Buying Long-Term Real Estate Investments –California’s Ideal!
To place your long-term real estate investment dollars, “California, is the ideal state for it. Not only has California provided enormous capital growth for real estate owners over the past four decades, but moving forward it has some remarkable features that make it somewhat attractive to property investors. If you do your homework you should be able to locate properties that make a compelling solid investment, but please don’t assume that you can just carelessly buy any investment property in California and build wealth. Here are my thoughts on this.
Shortage of valuable land: The main cities or counties — Los Angeles, Orange County, & San Francisco, — are all facing the same issues. Because of the dearth of land, the projections are suited for property values going up over time. Within a reasonable distance from the main employment centers, there is exceedingly little land available for development. In fact, most sought after city areas of the state only a couple large parcels are left within a short drive of the city, and most all of that land is being developed. Fewer than 30,000 parcels of all the land in the county is for the most part built out. So this constrained amount of vacant land means prices to buy “land” “as well as existing homes” should amplify over the long hall.
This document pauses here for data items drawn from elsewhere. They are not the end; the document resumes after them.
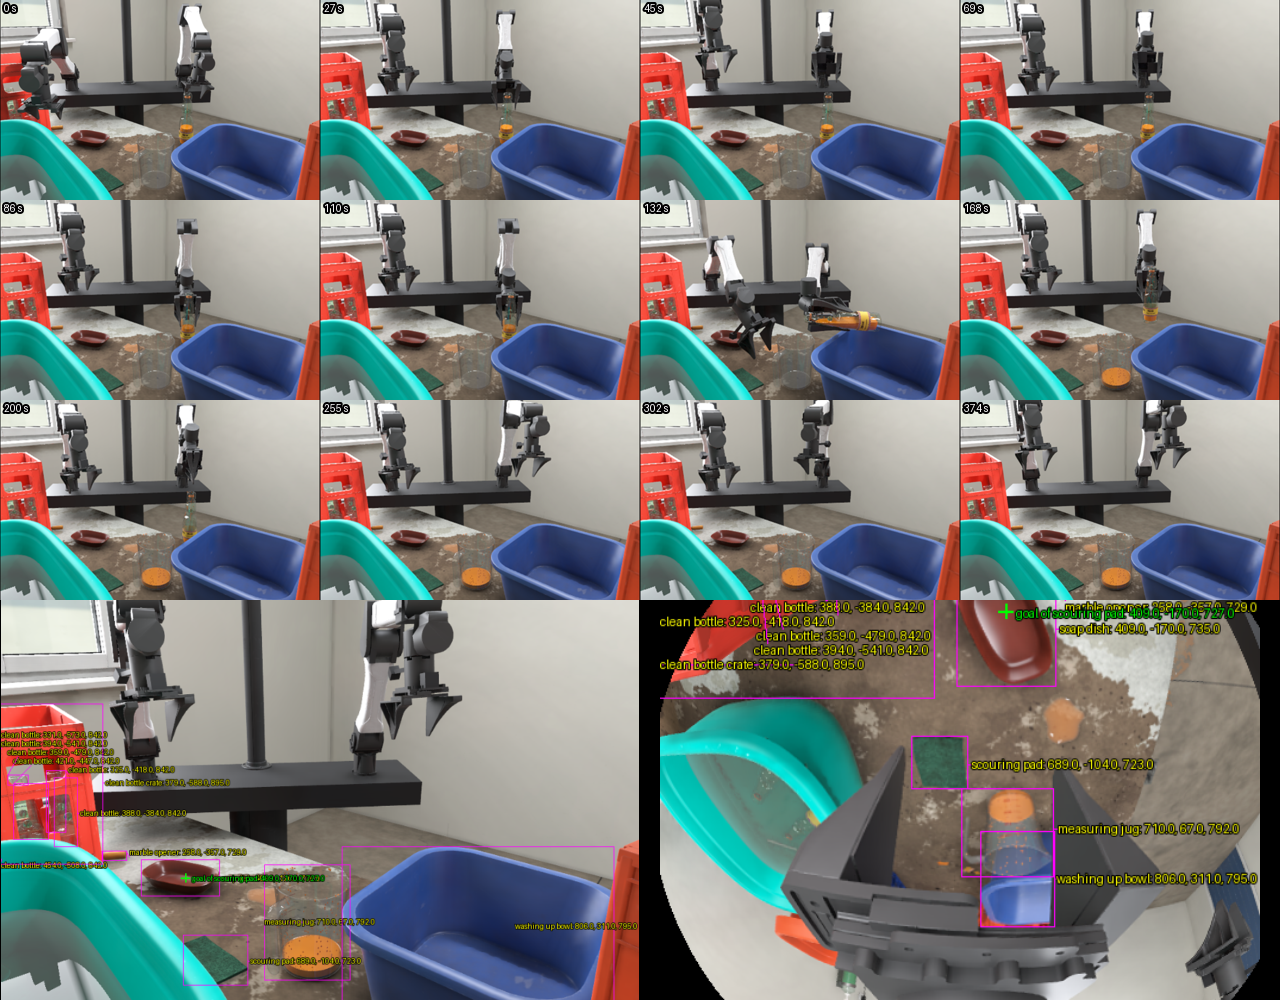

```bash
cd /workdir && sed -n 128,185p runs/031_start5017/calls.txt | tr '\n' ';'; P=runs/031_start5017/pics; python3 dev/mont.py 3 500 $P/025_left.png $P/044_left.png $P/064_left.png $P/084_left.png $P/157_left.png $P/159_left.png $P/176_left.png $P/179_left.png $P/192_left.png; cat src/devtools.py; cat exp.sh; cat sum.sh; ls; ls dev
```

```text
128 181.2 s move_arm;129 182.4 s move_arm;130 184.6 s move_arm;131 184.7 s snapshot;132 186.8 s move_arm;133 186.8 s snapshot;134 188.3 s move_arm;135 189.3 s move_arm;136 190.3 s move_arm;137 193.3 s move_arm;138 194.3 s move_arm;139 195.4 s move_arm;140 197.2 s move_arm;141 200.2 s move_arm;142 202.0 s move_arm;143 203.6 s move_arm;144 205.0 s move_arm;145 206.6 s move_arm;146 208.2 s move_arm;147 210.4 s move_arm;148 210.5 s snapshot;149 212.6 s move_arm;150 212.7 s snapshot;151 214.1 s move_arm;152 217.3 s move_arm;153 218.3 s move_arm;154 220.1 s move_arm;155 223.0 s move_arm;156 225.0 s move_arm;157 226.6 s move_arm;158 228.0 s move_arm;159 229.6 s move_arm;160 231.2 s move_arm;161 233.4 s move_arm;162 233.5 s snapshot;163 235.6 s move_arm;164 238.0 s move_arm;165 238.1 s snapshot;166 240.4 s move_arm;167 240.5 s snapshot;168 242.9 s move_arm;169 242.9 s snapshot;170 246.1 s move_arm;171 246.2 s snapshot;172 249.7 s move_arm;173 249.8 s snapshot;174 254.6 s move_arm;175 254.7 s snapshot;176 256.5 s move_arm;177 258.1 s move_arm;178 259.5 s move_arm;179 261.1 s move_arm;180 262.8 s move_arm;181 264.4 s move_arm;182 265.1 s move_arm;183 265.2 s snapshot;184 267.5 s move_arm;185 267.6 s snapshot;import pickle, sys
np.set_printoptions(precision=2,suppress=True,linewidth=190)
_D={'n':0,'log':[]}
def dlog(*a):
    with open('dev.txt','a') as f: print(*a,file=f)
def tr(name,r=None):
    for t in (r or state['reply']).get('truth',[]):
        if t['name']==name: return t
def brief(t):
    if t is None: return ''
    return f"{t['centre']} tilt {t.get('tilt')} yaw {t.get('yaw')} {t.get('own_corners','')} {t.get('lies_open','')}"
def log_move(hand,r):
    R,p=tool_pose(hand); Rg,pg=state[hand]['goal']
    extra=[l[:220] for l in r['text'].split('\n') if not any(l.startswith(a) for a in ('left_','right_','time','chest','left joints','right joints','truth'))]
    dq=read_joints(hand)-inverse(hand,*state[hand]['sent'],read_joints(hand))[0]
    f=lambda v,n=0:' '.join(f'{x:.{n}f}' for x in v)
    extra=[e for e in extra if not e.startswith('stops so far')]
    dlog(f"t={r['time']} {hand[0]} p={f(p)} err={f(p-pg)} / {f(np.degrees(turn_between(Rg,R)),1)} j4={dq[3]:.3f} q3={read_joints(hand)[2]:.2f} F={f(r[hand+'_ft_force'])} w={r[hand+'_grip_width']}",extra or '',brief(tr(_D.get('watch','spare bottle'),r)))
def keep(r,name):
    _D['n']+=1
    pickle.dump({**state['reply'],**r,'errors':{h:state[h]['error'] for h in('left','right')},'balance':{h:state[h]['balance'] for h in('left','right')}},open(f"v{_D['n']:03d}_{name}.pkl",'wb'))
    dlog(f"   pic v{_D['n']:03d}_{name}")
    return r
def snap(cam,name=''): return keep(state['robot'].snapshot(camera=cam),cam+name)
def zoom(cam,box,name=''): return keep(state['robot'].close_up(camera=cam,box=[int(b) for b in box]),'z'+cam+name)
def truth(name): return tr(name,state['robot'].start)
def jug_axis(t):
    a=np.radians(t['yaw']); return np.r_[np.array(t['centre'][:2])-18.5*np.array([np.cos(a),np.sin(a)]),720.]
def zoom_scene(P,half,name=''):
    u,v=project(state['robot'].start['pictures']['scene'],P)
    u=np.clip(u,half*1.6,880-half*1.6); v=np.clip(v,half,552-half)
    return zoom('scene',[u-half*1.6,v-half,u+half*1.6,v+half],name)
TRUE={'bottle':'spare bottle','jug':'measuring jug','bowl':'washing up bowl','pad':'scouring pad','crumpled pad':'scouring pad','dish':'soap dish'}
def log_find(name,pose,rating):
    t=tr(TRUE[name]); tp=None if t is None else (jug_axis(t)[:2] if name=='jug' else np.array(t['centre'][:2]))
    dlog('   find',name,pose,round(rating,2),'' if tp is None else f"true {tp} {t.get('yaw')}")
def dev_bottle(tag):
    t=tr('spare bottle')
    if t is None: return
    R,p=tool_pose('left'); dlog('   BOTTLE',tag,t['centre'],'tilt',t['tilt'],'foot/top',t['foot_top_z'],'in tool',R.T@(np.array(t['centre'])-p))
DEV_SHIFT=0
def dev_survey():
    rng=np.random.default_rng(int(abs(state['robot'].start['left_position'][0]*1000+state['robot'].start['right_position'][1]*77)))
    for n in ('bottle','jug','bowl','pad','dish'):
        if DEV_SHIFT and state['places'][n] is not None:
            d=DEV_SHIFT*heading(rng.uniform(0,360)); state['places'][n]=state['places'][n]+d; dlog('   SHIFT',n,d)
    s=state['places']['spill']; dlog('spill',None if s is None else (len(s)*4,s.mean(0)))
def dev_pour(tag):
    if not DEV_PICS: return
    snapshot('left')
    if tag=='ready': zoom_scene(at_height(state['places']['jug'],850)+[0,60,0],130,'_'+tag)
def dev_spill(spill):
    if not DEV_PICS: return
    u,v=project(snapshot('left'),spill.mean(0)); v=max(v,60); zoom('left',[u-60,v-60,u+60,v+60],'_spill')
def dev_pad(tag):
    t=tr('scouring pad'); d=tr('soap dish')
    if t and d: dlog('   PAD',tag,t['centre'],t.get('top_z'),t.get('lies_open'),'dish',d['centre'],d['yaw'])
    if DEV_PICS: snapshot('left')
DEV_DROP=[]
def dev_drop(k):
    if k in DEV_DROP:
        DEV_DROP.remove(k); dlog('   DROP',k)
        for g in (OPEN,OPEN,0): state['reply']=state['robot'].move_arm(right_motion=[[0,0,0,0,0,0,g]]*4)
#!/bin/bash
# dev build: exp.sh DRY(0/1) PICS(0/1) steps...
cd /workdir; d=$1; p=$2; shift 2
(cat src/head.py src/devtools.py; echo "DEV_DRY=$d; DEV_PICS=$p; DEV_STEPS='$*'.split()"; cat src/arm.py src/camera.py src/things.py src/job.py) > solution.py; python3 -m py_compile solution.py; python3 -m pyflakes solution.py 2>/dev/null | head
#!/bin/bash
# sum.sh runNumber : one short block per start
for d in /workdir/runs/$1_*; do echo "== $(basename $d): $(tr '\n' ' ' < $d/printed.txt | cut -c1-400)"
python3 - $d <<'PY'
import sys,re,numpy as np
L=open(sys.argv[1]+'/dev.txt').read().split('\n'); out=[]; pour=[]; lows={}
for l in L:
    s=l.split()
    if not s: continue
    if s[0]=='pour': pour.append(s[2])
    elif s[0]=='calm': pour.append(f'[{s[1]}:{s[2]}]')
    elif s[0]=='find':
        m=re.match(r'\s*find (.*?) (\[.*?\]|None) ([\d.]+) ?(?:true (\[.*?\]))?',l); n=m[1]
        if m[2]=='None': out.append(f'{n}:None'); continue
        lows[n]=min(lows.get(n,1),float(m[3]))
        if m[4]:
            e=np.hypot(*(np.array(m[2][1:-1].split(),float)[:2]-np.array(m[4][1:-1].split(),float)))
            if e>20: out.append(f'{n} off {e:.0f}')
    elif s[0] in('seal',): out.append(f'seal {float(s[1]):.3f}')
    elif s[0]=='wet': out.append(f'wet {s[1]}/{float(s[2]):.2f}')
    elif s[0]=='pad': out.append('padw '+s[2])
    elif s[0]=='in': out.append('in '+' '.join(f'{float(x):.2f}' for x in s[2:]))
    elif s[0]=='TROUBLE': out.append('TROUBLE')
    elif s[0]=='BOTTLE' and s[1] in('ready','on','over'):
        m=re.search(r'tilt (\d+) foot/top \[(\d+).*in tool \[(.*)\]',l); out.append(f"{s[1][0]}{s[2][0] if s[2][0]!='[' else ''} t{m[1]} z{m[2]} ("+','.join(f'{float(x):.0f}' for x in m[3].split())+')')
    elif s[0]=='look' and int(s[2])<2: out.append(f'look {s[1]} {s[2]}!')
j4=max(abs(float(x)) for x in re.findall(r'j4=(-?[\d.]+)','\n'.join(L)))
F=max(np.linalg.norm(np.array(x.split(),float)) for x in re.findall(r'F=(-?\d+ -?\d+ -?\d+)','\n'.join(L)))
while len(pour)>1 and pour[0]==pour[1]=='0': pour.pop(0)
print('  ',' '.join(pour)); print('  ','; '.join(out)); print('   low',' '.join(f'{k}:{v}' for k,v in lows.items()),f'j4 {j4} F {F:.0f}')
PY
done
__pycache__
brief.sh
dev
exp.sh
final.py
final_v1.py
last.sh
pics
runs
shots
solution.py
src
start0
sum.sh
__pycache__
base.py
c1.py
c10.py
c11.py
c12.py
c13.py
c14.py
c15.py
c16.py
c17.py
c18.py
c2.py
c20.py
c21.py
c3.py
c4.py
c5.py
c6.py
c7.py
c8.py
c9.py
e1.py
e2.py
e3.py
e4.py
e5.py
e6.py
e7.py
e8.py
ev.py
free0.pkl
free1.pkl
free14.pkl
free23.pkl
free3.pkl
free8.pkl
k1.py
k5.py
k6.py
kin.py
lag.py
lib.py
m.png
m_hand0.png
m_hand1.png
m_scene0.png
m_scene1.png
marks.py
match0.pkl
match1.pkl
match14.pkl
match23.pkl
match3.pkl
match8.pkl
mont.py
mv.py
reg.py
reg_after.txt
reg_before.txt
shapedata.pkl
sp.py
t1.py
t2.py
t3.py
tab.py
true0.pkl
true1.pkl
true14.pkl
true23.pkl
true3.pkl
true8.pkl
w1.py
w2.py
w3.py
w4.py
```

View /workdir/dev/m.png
Property tax limits, Proposition 13: Dissimilar to how most states’ property taxes work. In most states, taxes go up each year subsequent to increases in property value, so if the property value rise, so will the taxes. But it is different in California, and that’s an enormous plus for real estate owners in the state. Investors that invest in any property “in California” have established property taxes @ 1 percent of the sales price. So on a $200,000 properties you would pay $2,000 per year in regular property taxes (In some areas, there may be a small additional county bond levies or Mello-Roos taxes). Back in the late 1970s Californians passed a measure that limited property taxes and property tax increases, they were exhausted of consistent hikes on property tax levies.
Hurdles to develop: Due to the paucity of available land, developing in California is extremely difficult. Between groups battling the developer over lower density of units on the parcel; a reluctance owner not willing to sell his or her property; and exorbitant city building permit fees. These all impede further development, increasing the housing supply and lowering property values. I think most all will agree that a moderate supply most likely increases property values.
Expanding population: If you have been paying attention to the media, they predict that the population in the U.S. to increase during the next five decades. So with the population expanding over time, then mix-in the sought-after weather in California, and throw in folks always prefer to live “in the coastal areas” it is more than likely that California property prices will continue to grow.
Fundamentally an investor must target investments with moderate prices and positive cash flows. Primarily and investor still need to be well-informed and invest wisely, so they reduce hassles and maximize profits. Basically, there’s an excellent chance if you have invested “in California” you own some of the best “dirt” in the nation which helps any retirement picture.